Flow of fentanyl from China targeted
International co-operation needed, Goodale says, as B.C. delegation presses for action from feds
OTTAWA — Canada needs international help in stanching the flow of deadly fentanyl from China, Public Safety Minister Ralph Goodale said Thursday after meeting with B.C. Premier Christy Clark about the country’s escalating opioid epidemic.
Goodale, Health Minister Jane Philpott and Clark’s B.C. delegation met in Ottawa ahead of a two-day summit that will bring together medical professionals and experts from across the country.
“The world has to take this seriously, just as we are taking it seriously,” Goodale said outside the Commons.
Last spring, B.C. became the first province in Canada to declare a public health emergency following a dramatic spike in overdose deaths related to the use of drugs such as fentanyl.
It’s vital that federal government takes additional action to crack down on the import of fentanyl from China, Clark said.
“British Columbia has been the front line of it,” she said. “We are the closest to China so we have really been dealing with it unfolding locally. But … as it moves across the country, we can’t deal with it on a province-to-province basis. It has to be a national strategy.”
Addressing the stream of fentanyl will require personnel and appropriate technology at the border, Goodale said, adding it will also involve global partnership.
“This not a Canada-only issue,” he said. “This is one that could have dire consequences in many parts of the world. … So it takes an international effort as well as a domestic one.”
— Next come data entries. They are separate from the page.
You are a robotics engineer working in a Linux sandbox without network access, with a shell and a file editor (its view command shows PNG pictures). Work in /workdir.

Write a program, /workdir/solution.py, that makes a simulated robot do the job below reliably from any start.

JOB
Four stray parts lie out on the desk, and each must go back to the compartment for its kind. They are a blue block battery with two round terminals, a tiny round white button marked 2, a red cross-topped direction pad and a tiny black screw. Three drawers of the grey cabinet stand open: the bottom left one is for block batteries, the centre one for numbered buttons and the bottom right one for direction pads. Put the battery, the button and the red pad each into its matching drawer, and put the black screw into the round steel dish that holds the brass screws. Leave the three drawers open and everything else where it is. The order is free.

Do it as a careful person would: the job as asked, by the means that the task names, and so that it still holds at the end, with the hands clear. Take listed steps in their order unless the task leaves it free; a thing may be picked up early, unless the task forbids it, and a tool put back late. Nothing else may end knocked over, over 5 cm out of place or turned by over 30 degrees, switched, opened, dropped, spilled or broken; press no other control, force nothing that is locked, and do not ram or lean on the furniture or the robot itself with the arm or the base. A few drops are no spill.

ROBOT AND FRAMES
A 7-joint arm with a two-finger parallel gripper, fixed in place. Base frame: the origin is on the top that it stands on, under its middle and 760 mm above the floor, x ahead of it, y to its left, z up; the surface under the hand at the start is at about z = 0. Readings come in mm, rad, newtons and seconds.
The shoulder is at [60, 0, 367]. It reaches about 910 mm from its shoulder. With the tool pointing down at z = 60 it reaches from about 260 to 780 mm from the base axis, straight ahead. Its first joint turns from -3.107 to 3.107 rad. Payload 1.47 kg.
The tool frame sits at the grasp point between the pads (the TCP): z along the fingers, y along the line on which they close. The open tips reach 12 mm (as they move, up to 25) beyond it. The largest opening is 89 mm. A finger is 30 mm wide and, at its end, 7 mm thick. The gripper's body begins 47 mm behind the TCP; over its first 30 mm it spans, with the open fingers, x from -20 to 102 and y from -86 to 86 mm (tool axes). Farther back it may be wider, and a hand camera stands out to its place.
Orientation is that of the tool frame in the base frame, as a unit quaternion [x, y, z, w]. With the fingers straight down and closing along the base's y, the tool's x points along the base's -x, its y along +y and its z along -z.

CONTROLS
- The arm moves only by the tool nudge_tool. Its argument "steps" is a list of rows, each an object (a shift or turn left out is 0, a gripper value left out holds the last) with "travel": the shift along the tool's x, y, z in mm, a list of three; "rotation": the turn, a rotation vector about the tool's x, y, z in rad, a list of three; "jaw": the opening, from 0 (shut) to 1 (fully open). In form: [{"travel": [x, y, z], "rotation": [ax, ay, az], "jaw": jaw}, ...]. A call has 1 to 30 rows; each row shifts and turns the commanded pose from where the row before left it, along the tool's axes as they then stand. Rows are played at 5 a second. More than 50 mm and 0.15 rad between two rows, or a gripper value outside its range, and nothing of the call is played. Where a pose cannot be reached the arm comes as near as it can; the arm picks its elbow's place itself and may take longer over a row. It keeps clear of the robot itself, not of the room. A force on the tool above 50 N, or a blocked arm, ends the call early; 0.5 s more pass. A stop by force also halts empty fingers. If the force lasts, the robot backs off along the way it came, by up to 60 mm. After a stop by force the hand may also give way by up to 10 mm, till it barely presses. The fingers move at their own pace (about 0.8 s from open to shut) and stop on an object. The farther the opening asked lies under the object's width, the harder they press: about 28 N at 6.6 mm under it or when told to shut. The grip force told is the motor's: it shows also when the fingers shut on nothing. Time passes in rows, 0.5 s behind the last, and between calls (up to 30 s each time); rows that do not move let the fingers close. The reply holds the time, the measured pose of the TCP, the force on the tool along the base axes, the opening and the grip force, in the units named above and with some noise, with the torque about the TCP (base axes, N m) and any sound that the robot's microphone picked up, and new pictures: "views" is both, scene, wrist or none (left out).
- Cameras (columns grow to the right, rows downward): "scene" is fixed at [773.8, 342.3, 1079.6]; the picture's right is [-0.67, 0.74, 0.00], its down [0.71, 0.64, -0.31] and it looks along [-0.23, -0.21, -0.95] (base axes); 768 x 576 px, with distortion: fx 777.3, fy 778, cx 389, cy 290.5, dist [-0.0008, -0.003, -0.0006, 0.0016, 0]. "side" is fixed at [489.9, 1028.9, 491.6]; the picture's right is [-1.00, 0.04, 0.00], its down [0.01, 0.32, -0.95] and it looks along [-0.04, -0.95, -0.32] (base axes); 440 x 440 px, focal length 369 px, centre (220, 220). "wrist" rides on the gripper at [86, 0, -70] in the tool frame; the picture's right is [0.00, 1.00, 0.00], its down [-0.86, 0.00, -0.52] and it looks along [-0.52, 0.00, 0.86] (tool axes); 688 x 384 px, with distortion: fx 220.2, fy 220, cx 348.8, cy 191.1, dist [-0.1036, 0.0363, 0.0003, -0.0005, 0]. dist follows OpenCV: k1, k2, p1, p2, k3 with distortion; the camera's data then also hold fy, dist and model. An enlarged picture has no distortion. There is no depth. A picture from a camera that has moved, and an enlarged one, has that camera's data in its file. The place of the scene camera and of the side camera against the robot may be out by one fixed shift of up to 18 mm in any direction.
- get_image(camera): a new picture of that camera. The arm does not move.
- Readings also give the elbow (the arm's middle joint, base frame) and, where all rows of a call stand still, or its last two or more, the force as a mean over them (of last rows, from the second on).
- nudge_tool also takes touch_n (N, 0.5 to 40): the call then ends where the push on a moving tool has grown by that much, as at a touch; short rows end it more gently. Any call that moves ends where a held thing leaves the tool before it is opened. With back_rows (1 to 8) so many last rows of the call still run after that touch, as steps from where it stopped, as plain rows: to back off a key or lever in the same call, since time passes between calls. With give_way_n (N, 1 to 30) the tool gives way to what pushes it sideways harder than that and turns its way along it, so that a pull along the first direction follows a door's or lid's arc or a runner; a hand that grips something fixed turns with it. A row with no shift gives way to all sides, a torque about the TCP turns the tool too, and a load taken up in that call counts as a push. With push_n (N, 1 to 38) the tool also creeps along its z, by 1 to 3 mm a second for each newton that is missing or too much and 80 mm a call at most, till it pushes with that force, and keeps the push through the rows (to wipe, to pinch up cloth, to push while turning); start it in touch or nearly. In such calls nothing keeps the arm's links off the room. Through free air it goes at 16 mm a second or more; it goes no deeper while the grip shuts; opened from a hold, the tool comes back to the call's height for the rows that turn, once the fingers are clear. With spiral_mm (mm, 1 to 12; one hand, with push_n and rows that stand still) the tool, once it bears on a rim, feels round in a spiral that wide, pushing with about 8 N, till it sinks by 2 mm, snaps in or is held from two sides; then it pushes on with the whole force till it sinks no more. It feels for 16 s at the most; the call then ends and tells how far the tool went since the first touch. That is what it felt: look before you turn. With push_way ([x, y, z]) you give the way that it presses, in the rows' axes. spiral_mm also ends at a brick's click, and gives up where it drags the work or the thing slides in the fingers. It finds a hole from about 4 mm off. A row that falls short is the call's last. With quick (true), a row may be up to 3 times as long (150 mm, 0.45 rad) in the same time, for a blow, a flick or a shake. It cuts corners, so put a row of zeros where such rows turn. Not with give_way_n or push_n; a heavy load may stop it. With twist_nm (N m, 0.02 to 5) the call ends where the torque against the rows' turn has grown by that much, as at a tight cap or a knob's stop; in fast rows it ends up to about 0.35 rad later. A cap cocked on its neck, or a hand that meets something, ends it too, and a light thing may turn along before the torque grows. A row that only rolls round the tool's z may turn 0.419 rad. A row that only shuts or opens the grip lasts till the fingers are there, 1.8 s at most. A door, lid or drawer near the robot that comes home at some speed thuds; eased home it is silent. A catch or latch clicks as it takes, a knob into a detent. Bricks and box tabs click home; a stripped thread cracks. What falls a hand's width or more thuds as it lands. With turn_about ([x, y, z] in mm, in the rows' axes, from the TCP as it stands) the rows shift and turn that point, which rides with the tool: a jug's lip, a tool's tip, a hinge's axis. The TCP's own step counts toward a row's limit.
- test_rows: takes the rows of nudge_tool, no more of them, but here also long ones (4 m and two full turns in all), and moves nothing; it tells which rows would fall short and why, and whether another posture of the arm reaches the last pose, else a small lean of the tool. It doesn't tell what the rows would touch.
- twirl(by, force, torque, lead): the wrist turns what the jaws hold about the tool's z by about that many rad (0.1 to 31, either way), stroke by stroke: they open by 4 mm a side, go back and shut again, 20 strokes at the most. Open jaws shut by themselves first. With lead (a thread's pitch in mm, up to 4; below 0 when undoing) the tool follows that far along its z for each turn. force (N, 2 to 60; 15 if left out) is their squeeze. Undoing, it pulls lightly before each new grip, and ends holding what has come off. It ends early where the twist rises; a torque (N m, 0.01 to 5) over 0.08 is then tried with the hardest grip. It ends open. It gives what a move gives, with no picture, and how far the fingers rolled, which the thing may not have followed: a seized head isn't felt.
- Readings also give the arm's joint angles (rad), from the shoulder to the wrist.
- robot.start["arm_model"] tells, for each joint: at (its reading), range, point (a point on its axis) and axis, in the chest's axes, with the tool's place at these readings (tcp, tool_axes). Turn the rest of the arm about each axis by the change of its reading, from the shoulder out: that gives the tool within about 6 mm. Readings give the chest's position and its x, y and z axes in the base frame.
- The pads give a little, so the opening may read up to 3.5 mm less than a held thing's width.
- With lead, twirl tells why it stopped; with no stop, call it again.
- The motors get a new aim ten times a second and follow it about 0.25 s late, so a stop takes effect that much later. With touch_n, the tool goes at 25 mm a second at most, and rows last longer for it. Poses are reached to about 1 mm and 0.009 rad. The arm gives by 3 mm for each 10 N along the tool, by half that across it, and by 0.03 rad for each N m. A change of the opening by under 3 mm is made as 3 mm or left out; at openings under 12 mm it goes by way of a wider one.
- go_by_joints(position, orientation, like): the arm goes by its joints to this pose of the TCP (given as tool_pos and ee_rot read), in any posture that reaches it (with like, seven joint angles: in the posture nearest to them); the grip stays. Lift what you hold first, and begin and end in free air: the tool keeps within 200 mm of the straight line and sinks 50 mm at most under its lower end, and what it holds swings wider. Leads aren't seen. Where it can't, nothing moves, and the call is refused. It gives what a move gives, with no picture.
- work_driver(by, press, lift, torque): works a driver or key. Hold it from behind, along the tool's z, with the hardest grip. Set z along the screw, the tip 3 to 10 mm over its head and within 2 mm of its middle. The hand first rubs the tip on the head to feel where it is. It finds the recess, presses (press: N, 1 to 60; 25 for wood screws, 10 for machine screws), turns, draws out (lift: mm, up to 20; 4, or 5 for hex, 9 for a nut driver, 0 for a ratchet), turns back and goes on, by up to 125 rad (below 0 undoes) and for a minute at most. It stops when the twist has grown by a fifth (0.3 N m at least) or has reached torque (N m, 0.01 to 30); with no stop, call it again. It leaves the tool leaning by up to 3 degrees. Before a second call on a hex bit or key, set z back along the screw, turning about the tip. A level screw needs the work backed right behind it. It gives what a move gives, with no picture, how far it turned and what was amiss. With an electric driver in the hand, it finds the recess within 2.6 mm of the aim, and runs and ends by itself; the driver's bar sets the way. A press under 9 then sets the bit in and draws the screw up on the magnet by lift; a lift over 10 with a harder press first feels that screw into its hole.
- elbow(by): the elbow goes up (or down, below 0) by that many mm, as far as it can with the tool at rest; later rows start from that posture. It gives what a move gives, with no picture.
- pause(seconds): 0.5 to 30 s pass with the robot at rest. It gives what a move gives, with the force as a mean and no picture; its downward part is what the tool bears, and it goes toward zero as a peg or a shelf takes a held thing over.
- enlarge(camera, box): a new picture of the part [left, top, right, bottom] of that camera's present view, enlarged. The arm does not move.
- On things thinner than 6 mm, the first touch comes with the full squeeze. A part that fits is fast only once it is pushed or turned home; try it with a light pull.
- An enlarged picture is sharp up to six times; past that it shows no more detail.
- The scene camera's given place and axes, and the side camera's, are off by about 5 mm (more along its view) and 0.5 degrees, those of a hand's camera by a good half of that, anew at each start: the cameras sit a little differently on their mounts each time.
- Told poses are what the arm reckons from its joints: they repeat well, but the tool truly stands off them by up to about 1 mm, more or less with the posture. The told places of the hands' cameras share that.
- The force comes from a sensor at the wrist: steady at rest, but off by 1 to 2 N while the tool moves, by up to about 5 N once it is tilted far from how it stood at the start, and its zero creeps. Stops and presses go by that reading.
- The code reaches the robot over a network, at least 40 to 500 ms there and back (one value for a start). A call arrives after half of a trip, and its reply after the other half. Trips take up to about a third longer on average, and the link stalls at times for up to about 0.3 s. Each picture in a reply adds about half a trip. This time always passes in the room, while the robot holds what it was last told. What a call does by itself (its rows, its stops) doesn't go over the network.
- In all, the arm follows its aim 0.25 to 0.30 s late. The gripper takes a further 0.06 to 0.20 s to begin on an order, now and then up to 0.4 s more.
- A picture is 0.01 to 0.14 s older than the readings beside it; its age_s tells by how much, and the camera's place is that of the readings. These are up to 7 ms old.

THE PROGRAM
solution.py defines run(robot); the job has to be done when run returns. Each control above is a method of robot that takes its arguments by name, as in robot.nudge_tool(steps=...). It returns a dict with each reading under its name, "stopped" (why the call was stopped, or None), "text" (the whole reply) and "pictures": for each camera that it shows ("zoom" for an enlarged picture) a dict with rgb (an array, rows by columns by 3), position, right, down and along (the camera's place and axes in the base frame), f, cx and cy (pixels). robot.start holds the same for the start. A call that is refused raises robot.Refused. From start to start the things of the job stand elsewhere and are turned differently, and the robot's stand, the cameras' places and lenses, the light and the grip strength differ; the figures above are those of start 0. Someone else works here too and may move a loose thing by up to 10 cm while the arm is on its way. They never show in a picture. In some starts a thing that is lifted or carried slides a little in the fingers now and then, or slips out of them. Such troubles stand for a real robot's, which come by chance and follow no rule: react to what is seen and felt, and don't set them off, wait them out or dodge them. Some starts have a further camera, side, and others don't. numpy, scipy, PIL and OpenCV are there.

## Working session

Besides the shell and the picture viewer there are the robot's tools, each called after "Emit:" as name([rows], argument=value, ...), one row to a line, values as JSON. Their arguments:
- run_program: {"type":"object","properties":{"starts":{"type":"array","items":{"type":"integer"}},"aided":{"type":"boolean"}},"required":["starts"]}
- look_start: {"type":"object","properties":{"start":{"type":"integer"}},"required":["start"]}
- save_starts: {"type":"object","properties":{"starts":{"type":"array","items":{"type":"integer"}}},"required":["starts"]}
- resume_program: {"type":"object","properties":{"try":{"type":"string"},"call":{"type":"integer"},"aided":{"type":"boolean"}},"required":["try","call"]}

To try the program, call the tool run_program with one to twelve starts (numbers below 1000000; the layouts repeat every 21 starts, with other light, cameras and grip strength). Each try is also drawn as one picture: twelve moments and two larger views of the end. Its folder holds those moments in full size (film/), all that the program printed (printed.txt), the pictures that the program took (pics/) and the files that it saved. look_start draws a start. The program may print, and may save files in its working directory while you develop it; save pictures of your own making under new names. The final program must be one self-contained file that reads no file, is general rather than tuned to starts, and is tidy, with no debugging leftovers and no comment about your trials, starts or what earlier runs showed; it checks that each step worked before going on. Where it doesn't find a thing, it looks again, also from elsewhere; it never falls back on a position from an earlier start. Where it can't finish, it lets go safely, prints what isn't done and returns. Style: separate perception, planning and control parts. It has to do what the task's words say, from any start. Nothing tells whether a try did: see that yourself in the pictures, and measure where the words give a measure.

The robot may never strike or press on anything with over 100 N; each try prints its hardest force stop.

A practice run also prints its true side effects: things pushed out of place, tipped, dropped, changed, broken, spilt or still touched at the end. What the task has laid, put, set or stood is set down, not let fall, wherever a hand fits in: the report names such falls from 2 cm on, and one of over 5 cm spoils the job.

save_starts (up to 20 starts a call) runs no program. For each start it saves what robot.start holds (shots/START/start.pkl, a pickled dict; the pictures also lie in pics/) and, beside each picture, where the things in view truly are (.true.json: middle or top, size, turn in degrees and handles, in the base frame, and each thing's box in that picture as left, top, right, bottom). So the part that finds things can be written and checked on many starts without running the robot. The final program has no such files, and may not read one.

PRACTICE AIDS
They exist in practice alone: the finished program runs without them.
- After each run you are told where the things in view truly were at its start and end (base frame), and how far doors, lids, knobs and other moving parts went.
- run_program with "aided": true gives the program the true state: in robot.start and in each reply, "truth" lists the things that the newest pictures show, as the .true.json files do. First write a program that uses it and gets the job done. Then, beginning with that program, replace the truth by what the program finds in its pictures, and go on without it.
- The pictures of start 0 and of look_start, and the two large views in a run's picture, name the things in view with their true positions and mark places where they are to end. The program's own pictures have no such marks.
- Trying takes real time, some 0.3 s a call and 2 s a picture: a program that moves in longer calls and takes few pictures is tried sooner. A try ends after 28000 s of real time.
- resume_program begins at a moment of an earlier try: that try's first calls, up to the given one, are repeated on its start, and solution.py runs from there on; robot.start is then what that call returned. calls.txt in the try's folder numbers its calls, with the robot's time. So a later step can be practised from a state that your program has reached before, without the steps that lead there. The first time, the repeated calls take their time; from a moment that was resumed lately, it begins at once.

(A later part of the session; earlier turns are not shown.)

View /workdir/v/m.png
Clark was joined Thursday by advocates including Leslie McBain, a Pender Island mother who lost her 25-yearold son, Jordan, to opioid abuse.
Every level of government would have responded faster to any other toxic substance coming in from a foreign country, Clark added, conceding that the fact fentanyl is a legal drug is a big part of the problem.
“We have been too slow,” she said. “We’ve put a lot of effort in and we are catching up, in B.C., but we don’t want … other mothers and sisters and aunts to find themselves in the same situation.”
Today’s summit is being co-hosted by Philpott and Ontario Health Minister Eric Hoskins — both doctors themselves.
Hoskins said much of the summit will explore ways to help people who are already suffering from addiction, while examining ways to prevent overdoses.
There is also the thorny issue of examining the ways doctors prescribe powerful painkillers.